LeetCode 94: Binary Tree Inorder Traversal (LC 94)
The classic inorder problem. All three solutions work directly.
Example:
Input: root = [1,null,2,3]
1
\
2
/
3
Output: [1, 3, 2]
Problem 2: Kth Smallest in BST (LC 230)
Since inorder gives sorted order for BST, just return the kth element!
public int kthSmallest(TreeNode root, int k) {
Deque<TreeNode> stack = new ArrayDeque<>();
TreeNode current = root;
while (current != null || !stack.isEmpty()) {
while (current != null) {
stack.push(current);
current = current.left;
}
current = stack.pop();
if (--k == 0) return current.val; // Found kth!
current = current.right;
}
return -1; // k > tree size
}
Problem 3: Validate BST (LC 98)
Use inorder and check if each value is greater than the previous:
def isValidBST(root: Optional[TreeNode]) -> bool:
stack = []
current = root
prev = float('-inf')
while current or stack:
while current:
stack.append(current)
current = current.left
current = stack.pop()
if current.val <= prev: # Must be strictly increasing
return False
prev = current.val
current = current.right
return True
Complexity Analysis
| Method | Time | Space | Notes |
|---|---|---|---|
| Recursive | O(n) | O(h) | h = height, O(n) worst case |
| Iterative | O(n) | O(h) | Explicit stack |
| Morris | O(n) | O(1) | Each edge visited at most twice |
Space Comparison
Balanced Tree Skewed Tree
O O
/ \ \
O O O
/ \ / \ \
O O O O O
Stack depth: O(log n) Stack depth: O(n)
Common Mistakes
1. Iterative: Forgetting Outer Condition
// WRONG: Only checks stack
while (!stack.isEmpty()) { // Misses initial current
// ...
}
// CORRECT: Check both
while (current != null || !stack.isEmpty()) {
// ...
}
2. Morris: Wrong Visit Timing
# WRONG for inorder: Visiting before going left
if not predecessor.right:
result.append(current.val) # Too early!
predecessor.right = current
current = current.left
# CORRECT: Visit when returning
if predecessor.right: # Thread exists
predecessor.right = None
result.append(current.val) # Visit now!
current = current.right
3. Not Handling Empty Tree
// Always check for null root first
function inorderTraversal(root) {
if (!root) return []; // Don't forget!
// ...
}
Edge Cases
- Empty tree: Return
[] - Single node: Return
[root.val] - Left-skewed tree: Tests maximum stack depth
- Right-skewed tree: Tests iterative logic
- Complete binary tree: Standard balanced case
Interview Tips
How to Explain Inorder
- “Inorder means Left → Root → Right”
- “For BST, this gives sorted order”
- “Stack simulates the call stack in recursion”

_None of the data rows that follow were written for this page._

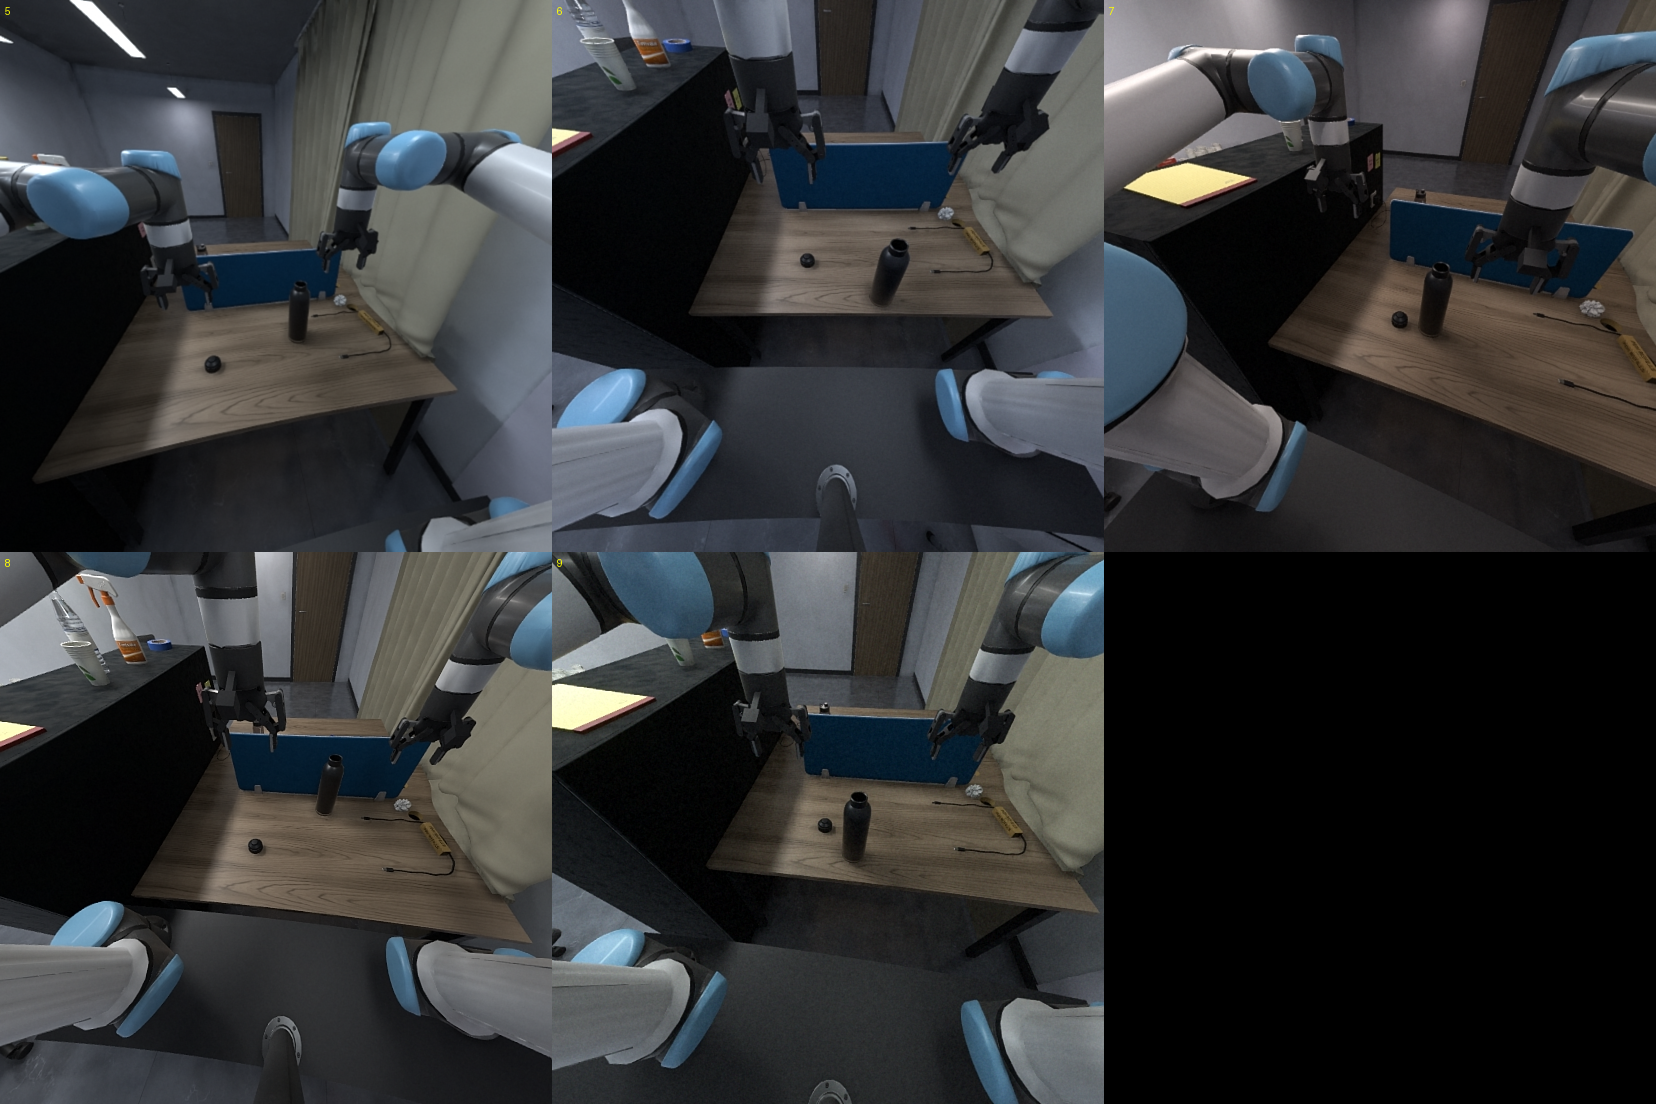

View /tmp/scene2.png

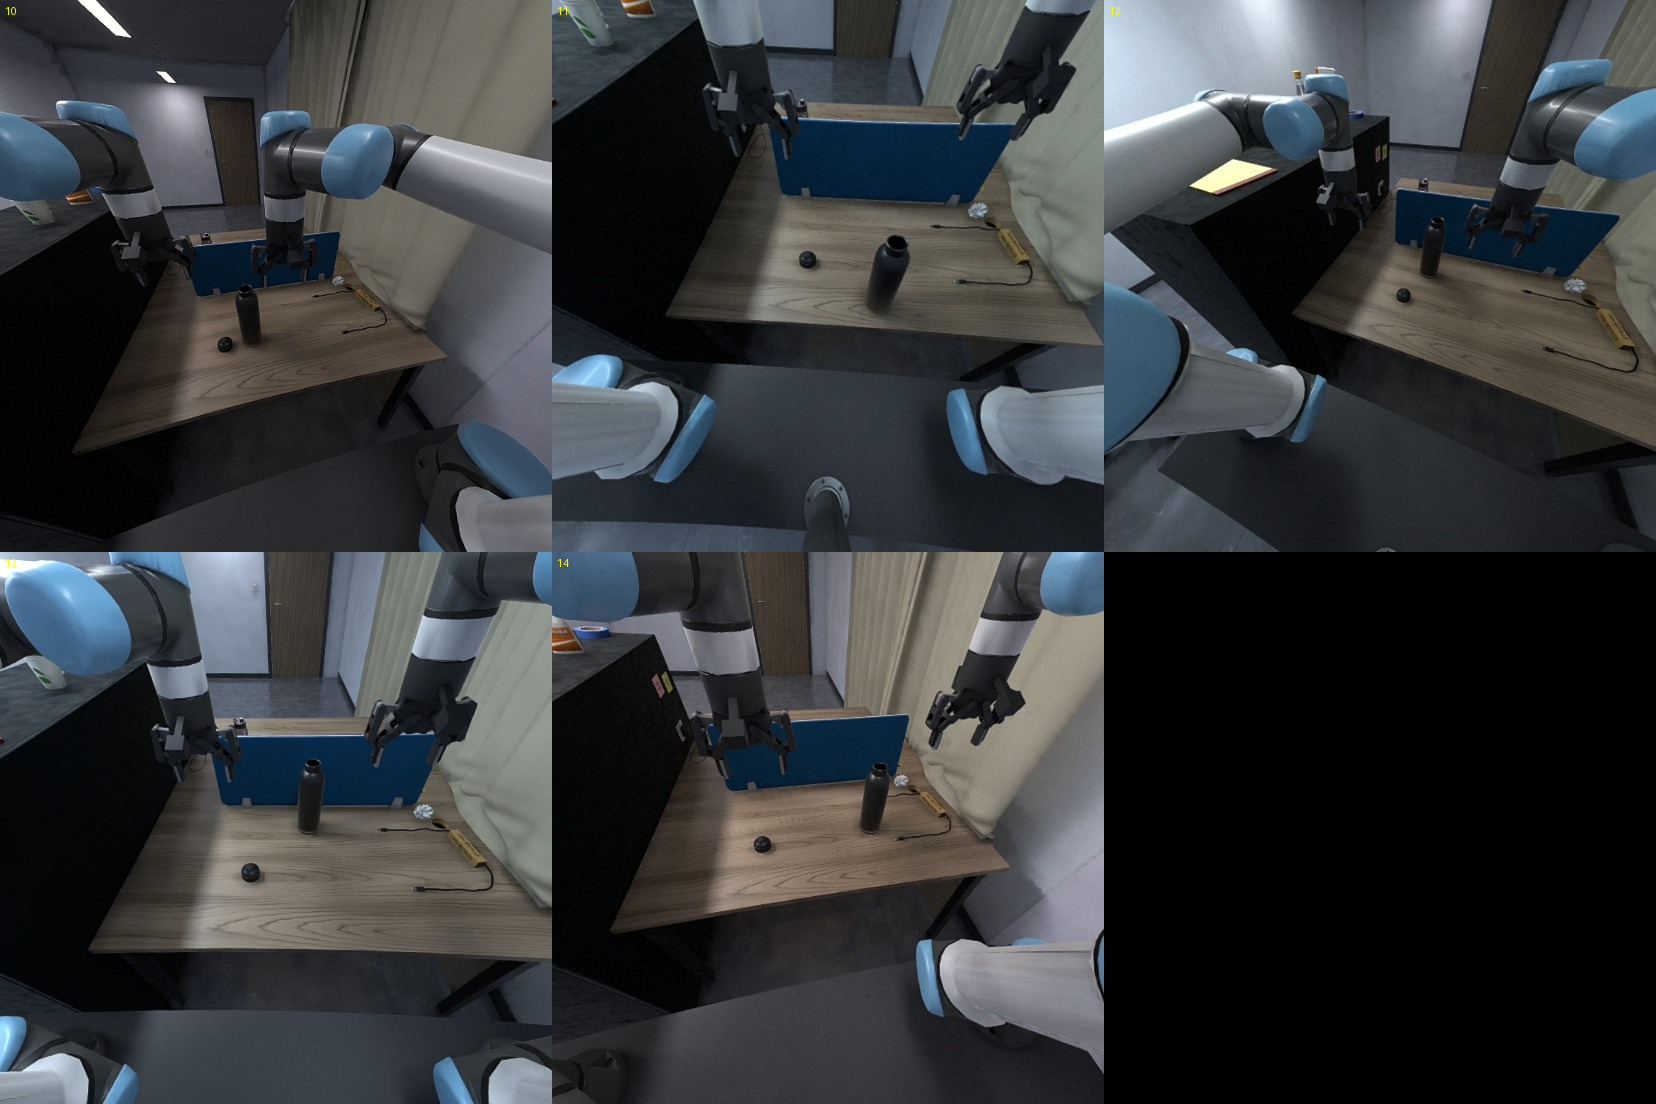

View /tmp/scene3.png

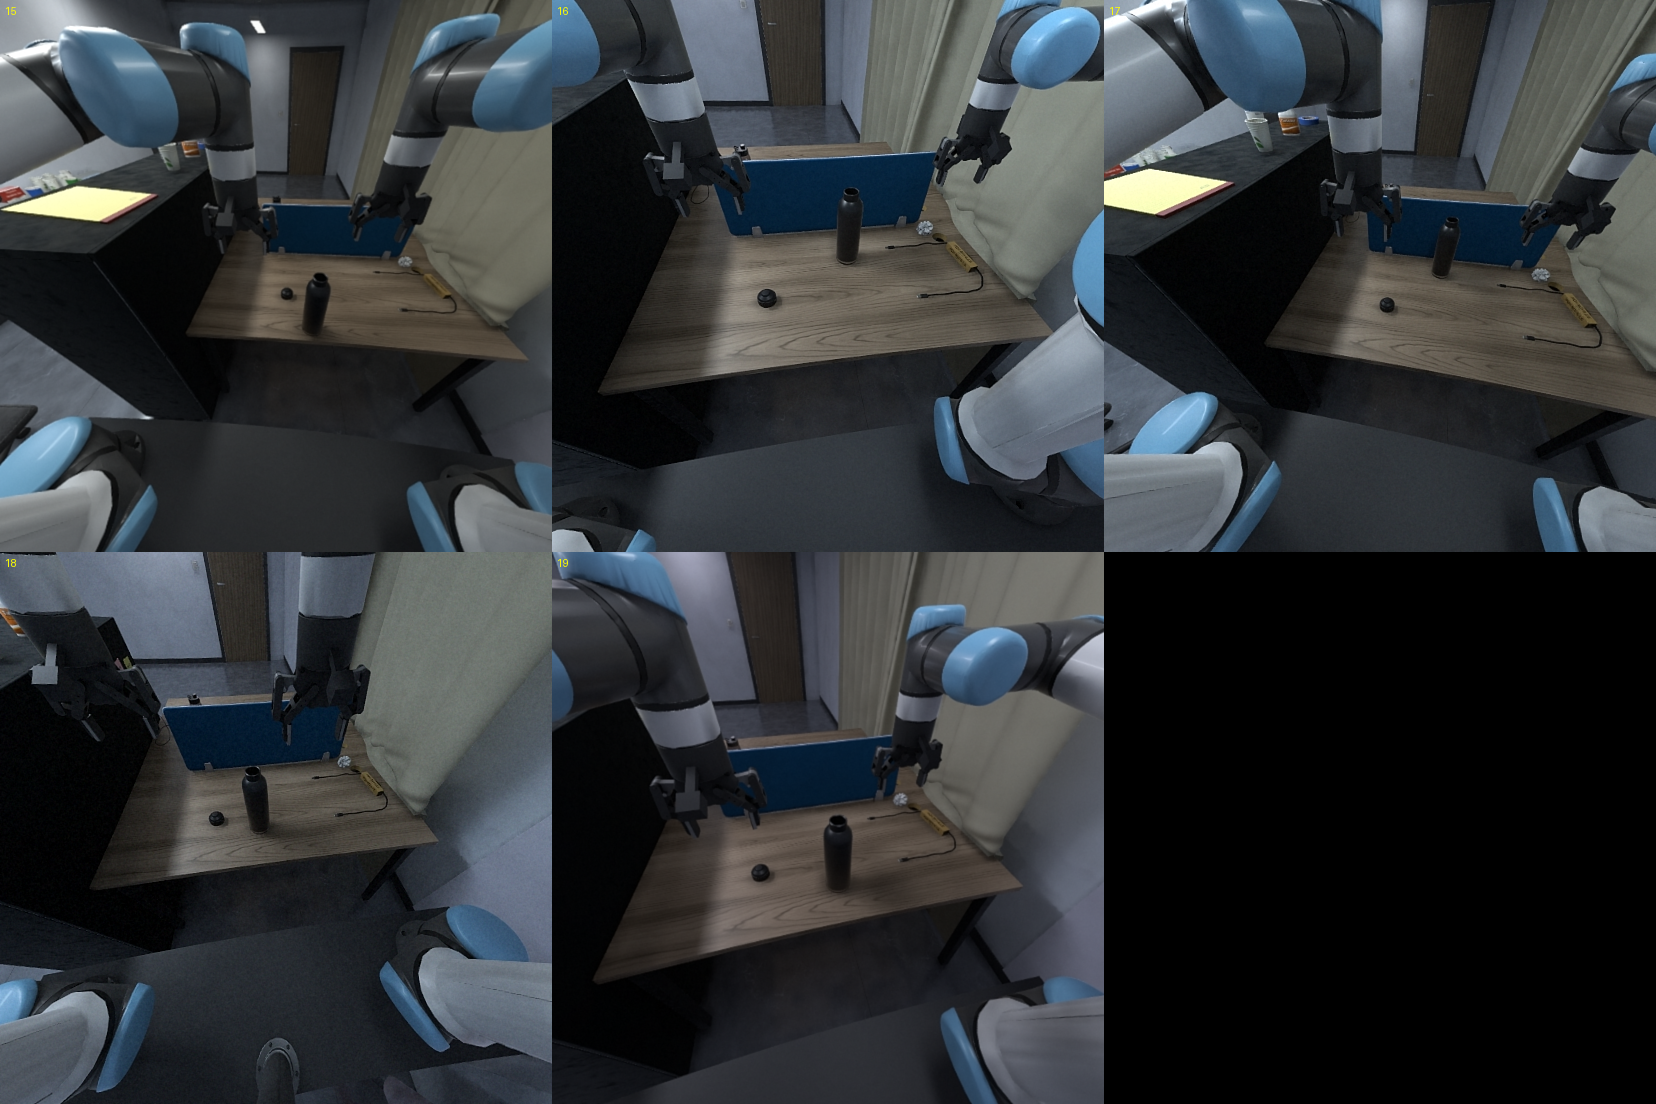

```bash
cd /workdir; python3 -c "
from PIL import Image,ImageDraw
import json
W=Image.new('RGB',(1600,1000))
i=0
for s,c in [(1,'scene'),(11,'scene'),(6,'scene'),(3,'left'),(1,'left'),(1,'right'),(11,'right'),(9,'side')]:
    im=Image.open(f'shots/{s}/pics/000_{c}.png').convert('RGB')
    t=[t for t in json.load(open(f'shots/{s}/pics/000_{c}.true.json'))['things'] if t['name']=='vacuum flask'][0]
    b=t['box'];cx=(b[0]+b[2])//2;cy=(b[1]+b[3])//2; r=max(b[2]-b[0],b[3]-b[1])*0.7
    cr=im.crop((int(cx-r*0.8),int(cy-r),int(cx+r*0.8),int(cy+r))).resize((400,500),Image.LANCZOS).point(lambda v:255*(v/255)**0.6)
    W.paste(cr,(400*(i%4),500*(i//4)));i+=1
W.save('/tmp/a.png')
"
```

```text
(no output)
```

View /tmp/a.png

- “Morris creates temporary threads to save space”
Follow-up Questions
| Question | Answer |
|---|---|
| ”Why use inorder for BST?” | Gives sorted ascending order |
| ”How to get descending order?” | Right → Root → Left (reverse inorder) |
| “O(1) space possible?” | Yes, Morris traversal |
| ”What if can’t modify tree?” | Use stack, O(h) space |
Comparison with Other Traversals
| Property | Preorder | Inorder | Postorder |
|---|---|---|---|
| Order | Root→L→R | L→Root→R | L→R→Root |
| BST sorted? | No | Yes ✓ | No |
| Use case | Copy tree | BST ops | Delete tree |
| Visit timing | Before children | Between children | After children |
Summary
| Aspect | Recursive | Iterative | Morris |
|---|---|---|---|
| Simplicity | ⭐⭐⭐ | ⭐⭐ | ⭐ |
| Space | O(h) | O(h) | O(1) |
| Modifies Tree | No | No | Yes (temp) |
| Best for | Learning | Interviews | Optimization |
Key Patterns to Remember:
- Inorder = Left → Root → Right
- BST + Inorder = Sorted order
- Iterative: Push all left, pop & visit, go right
- Morris: Visit when thread EXISTS (not when creating)
Inorder traversal is crucial for BST problems. Master all three implementations!